In 1937, Australian Home Beautiful described Cairo as being the smartest block of luxury/economy bachelor flats in Melbourne. They were considered significant because they introduced to Melbourne 'a new solution of the problem of combining what are so often incompatibles - space-economy, comfort, absolute modernity, and minimum rentals'.

The set of 28 flats were designed by the architect Best Overend who had recently returned from England after working with Wells Coates, the British architect who specialised in the latest flat-roofed modern architecture from Europe. The two storey, red brick and concrete, U-shaped block was built in the garden of a nineteenth century mansion which formerly occupied the site. Each flat has a front door with a porthole window and a steel-framed Chicago window which opens onto a cantilevering concreted balcony. Common elevated concrete walkways provide access to each flat.
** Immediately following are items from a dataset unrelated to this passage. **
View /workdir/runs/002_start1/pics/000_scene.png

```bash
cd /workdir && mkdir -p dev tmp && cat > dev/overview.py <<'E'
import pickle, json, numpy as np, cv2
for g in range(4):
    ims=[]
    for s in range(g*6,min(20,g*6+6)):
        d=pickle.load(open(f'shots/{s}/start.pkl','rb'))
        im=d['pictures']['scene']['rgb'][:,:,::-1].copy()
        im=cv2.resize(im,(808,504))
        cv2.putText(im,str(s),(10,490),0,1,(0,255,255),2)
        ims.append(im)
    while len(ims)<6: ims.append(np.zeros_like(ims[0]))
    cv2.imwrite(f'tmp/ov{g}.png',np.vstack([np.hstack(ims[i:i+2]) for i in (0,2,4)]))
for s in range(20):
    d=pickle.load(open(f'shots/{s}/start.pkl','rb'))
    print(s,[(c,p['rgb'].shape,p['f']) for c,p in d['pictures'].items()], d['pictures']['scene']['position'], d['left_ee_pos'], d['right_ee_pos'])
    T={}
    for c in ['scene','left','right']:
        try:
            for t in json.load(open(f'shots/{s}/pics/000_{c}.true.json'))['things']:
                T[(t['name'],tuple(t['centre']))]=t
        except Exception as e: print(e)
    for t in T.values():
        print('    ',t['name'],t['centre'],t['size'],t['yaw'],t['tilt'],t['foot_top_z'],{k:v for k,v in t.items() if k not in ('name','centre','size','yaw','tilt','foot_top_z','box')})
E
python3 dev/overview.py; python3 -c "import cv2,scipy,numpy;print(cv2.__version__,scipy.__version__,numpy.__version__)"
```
The roof, originally intended for sun baking, can be reached by a dramatic cantilevering concrete staircase with a single steel rail curving elegantly upwards. The focus of each one-room flat is a 4 x 3 metre bed-sitting room. Off this space, which was intended for both living and sleeping, are a bathroom and a kitchenette. This latter space was designed to contain a gas cooker, cupboard storage and a tiny meal alcove with built-in seats for two people. Eight two-room flats are also included in the block. Service hatchways and dustbin latches solved housekeeping problems for the busy bachelor and in Hanover Street, the attached single-storey red brick building was a cafeteria for the residents.